Diese Stadt Alverdissen wurde restlos zerstört, als im Jahre 1424 der Schaumburger Graf Adolf IX., dessen Vater Otto I. 19 Jahre zuvor die Grafschaft Sternberg geerbt und an den Edlen Herrn Simon III. zur Lippe verpfändet hatte, mit den lippischen Nachbarn in Streit geriet und seinen Zorn an den Orten des oberen Extertales ausließ. Die Stadt brannte damals nieder und wurde völlig verwüstet.
Ein baldiger Wiederaufbau war wegen der bäuerlichen Belange der Alverdisser geboten.

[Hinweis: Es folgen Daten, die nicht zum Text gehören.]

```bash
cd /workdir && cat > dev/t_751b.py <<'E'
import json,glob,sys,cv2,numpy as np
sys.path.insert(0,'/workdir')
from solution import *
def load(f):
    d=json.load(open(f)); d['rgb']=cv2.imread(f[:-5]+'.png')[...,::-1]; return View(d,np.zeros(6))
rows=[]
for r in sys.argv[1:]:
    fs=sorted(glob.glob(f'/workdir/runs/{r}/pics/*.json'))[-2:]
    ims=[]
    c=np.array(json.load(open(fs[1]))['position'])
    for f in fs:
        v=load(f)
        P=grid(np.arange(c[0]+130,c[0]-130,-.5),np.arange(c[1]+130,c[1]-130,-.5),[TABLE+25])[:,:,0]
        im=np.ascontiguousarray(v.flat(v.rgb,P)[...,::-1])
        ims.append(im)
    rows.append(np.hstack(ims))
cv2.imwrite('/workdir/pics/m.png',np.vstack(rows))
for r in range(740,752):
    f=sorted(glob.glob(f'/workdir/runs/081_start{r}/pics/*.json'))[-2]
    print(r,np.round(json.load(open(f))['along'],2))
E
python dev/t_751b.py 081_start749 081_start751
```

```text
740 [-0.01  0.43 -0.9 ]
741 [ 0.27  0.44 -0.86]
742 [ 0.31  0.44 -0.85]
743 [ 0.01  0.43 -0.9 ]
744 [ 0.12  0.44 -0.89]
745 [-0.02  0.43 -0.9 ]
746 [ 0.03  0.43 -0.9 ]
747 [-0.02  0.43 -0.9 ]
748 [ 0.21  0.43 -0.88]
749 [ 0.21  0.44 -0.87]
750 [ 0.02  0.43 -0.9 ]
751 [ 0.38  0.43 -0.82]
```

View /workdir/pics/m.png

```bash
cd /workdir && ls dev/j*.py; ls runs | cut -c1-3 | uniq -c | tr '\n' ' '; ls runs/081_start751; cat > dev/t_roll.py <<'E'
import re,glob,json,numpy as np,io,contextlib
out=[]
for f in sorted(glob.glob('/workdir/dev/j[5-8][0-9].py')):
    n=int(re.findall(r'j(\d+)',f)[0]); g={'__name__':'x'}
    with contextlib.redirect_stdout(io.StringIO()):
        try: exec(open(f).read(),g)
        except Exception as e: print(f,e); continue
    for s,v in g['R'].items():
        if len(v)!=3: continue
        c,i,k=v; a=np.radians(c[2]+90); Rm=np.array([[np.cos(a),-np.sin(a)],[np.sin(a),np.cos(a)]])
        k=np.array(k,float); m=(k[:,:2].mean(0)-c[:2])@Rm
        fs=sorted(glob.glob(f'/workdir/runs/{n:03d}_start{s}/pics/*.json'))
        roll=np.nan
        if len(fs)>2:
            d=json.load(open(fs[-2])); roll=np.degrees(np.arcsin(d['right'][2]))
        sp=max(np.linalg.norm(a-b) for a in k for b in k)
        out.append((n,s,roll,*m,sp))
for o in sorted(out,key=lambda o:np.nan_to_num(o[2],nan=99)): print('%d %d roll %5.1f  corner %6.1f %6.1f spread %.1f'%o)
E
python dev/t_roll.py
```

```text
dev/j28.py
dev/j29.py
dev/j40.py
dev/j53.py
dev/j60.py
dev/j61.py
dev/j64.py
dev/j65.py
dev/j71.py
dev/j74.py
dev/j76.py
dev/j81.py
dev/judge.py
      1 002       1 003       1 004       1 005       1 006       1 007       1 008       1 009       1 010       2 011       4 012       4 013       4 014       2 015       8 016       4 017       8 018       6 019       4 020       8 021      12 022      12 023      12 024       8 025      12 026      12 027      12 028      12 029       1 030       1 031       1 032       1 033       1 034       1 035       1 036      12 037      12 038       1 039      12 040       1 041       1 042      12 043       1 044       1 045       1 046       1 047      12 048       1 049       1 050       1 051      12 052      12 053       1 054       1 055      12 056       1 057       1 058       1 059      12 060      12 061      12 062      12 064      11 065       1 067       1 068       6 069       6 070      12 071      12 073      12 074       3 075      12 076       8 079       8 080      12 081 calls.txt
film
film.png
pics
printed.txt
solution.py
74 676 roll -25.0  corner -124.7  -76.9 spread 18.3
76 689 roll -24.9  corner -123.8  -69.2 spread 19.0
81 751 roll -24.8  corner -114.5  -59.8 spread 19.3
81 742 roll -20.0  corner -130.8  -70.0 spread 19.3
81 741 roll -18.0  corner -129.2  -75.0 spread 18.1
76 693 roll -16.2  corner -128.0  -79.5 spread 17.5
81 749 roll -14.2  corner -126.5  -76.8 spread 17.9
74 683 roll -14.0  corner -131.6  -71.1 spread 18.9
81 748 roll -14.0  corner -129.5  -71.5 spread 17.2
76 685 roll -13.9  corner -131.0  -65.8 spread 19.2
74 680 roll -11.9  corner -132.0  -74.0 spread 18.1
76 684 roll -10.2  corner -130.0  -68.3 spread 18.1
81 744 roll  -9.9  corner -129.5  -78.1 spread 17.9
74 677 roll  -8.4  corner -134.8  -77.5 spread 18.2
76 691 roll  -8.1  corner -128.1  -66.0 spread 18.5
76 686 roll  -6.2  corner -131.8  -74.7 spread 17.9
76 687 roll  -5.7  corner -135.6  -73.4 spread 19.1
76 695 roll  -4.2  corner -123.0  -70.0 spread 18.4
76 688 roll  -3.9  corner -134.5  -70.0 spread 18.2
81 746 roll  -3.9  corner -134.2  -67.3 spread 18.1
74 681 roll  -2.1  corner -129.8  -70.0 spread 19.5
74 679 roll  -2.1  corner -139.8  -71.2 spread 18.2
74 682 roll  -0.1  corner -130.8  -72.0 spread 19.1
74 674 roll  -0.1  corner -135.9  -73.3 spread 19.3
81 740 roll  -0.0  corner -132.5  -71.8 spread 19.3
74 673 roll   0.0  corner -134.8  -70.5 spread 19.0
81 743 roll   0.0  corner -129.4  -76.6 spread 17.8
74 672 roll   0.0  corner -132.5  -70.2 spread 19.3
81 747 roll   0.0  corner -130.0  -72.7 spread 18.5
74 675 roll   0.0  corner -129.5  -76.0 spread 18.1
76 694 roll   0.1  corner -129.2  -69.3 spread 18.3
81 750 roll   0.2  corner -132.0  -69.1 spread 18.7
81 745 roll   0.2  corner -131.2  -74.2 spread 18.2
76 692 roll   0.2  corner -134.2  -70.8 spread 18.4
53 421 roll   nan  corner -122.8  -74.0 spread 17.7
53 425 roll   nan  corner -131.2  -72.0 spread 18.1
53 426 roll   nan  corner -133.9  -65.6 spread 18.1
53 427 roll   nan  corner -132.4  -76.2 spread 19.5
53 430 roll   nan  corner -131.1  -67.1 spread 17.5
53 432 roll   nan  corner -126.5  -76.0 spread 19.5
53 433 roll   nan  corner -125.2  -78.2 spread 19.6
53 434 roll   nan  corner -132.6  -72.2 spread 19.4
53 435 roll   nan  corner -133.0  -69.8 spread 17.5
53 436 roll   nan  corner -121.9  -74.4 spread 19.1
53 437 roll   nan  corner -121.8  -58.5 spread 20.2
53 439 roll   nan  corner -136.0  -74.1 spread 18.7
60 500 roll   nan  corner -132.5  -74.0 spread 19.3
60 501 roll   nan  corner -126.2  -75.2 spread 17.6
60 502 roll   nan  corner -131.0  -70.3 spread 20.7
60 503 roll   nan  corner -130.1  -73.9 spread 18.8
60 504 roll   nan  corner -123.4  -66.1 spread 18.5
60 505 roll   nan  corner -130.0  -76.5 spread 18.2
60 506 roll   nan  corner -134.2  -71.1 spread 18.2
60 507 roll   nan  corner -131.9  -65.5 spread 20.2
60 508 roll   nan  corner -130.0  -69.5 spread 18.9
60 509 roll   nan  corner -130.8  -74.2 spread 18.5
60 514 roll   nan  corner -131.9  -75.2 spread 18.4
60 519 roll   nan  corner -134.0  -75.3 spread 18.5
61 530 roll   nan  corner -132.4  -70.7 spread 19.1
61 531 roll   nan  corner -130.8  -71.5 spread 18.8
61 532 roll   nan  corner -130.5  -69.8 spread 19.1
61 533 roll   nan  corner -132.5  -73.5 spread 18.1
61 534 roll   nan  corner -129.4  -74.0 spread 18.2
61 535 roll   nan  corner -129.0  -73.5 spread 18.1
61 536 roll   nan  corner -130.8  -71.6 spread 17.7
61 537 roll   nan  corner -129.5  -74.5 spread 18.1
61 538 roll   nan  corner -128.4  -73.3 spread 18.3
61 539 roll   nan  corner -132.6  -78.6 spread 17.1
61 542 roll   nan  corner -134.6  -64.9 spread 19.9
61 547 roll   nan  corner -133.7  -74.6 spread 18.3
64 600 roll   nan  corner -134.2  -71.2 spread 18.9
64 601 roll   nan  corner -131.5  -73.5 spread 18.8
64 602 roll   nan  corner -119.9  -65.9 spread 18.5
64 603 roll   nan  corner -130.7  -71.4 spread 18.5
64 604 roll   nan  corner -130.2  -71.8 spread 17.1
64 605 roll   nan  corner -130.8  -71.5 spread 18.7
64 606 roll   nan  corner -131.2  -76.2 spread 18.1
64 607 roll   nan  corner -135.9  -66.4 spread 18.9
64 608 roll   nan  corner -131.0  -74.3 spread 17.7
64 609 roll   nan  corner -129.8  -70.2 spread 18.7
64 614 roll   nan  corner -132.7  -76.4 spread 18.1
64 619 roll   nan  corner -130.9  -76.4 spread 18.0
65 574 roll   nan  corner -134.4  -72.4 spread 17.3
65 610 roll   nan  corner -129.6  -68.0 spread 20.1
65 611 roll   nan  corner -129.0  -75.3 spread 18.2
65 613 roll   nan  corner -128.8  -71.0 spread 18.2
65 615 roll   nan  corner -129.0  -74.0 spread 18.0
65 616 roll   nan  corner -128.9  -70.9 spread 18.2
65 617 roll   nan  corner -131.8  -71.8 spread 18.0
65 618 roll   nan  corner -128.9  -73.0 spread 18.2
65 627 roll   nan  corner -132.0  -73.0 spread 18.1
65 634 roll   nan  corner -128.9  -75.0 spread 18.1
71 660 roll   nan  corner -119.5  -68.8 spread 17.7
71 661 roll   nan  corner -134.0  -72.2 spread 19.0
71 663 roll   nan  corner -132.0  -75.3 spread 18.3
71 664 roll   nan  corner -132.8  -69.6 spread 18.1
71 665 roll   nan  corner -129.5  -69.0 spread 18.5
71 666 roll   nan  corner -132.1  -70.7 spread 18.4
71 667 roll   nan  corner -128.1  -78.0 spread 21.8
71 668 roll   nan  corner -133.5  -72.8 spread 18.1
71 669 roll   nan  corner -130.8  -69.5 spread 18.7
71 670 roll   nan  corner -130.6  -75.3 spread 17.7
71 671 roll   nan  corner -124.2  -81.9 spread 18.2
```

Besonders drängte aber der Inhaber des festen Hauses auf schnelle Wiederherstellung von Burg und Befestigungsanlage. Und während der Nachbarort Bösingfeld 70 Jahre in Trümmern lag und seine Burg für immer verloren hatte, blühte Alverdissen sehr bald wieder auf. Um 1450 stand der Ort mit seinen Fachwerkhäusern, seiner Burg und dem Festungsringe wieder schöner als zuvor. Voller Stolz sprachen die Alteingesessnen von ihrem „freien Weichbild“ und dem „sloze to Aluerdessen.“
Werfen wir kurz einen Blick auf dieses Bild einer bäuerlichen Festung vor 500 Jahren!
Die Längsachse des Ortes bildet die von West nach Ost verlaufende Heerstraße Lemgo—Hameln. Die Vordere und Hintere Straße sind längliche Halbbögen, die von der Mittelstraße abzweigen. Im Nordosten drängt sich das Schloss mit seinem Wirtschaftshof in das Ortsbild hinein, so dass hier der Straßenbogen etwas verkürzt wird. Der Ortsteil am Torteich war damals eine Sackgasse mit ungeordnet stehenden Häusern. Der große Brand von 1855 hat sie alle vernichtet und die gerade verlaufende Neue Straße entstehen lassen.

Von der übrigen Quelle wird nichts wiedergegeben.